62,34 km (Total : 803,16 km)
279 m D+ (Total : 6 232 m)
Il a plu une bonne partie de la nuit. Au réveil, le temps semble sec mais il va falloir que j’attende un moment que la tente puisse un peu sécher.
Mon voisin de camping semble pour sa part toujours bien endormi… Hier, il a préparé son repas en coupant ses légumes directement sur un banc en bois. Je décide donc de lui laisser ma planche à découper : il en aura certainement un meilleur usage que moi, qui ne m’en suis pas encore servi.

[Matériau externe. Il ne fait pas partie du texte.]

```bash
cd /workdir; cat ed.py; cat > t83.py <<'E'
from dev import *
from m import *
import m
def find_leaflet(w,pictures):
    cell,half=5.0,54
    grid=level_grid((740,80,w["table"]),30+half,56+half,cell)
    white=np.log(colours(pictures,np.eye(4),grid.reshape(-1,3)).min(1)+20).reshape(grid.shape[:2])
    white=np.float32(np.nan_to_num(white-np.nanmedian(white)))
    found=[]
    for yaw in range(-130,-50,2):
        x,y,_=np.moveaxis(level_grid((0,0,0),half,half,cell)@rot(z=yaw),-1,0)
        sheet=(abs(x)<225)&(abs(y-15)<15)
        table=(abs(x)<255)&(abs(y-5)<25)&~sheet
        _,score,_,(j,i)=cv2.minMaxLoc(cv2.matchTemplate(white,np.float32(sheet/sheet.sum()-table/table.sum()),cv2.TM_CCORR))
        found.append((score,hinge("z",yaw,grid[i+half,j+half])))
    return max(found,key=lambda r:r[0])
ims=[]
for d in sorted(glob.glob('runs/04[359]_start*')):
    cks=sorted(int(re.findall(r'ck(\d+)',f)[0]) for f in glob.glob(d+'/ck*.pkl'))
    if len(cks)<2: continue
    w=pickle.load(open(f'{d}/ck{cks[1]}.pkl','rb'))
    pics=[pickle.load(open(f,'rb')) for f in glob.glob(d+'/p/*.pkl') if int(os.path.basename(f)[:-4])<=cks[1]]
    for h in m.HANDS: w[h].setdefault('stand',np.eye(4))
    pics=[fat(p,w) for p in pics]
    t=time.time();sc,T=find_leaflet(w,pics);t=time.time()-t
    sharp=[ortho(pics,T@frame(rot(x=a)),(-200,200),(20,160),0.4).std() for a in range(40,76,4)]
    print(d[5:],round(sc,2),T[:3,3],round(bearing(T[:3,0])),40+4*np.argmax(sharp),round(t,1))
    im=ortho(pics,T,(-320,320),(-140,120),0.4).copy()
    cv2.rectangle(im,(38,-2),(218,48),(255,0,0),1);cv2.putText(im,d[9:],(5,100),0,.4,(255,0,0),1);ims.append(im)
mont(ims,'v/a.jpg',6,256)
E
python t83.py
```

Mon petit déjeuner était sans doute un peu trop léger : j’éprouve de la fatigue dès les premiers kilomètres. Il s’agit donc de trouver rapidement un endroit où je pourrai me préparer un vrai repas et un vrai café. Mais cet endroit tarde à venir : les parkings ont beau être très nombreux, les infrastructures de type pique-nique sont rarissimes, pour ne pas dire inexistantes.
À un moment, mon planificateur d’itinéraire Komoot me propose une route en terre un peu caillouteuse. Ce n’est pas du tout ce que je préfère mais si c’est pour quelques kilomètres, pourquoi pas ? D’autant plus que les premières centaines de mètres se font sur de la terre assez ferme. Mais bientôt les premiers cailloux arrivent, et mon équipage n’accroche pas : les roues glissent souvent sur des pierres de taille moyenne, ce qui rend la conduite inconfortable et fatigante. En vérifiant l’itinéraire de mon application, je me rends compte que cette route risque de se prolonger pendant près de 40 kilomètres ! Impensable. J’opère donc un demi-tour pour regagner la route classique. 4 kilomètres de perdus, mais sans regret.
Un panneau géant indiquant que je sors du Cercle polaire fait bientôt son apparition. Au même niveau, une sorte de complexe touristique à l’abandon me semble l’endroit idéal pour me préparer un repas chaud. Seul un renne presque blanc fréquente les lieux. Il ne faut pas 10 minutes pour qu’une famille sortant d’un camping-car décide de visiter la place à son tour, troublant quelque peu ma quiétude. D’autant plus que le père de famille décide d’engager la conversation. Je réponds à ses questions, et il me souhaite bon courage pour la suite, ce pour quoi je le remercie, avant d’enfin me préparer ce fameux café. J’ai en la matière des goûts de luxe puisque je me prépare du café Illy dans une petite cafetière à expresso Bialetti.
Après 6 jours de route, il est temps de m’accorder à nouveau un jour de repos complet pour faire la lessive, recharger les batteries (au sens propre comme au sens figuré), faire quelques courses et prendre une douche digne de ce nom.
Mon itinéraire m’amène dans une petite ville dont le nom sonne comme celui d’un personnage d’Astérix : Överkalix, où je trouve rapidement le camping municipal qui porte naturellement le nom d’Överkalix camping. Malheureusement, il n’y a plus de chalet individuel disponible, mais la dame de l’accueil me propose gentiment une belle réduction sur un chalet familial situé au bord d’un grand lac paisible, où deux ou trois pêcheurs se livrent à leur activité favorite face au soleil couchant.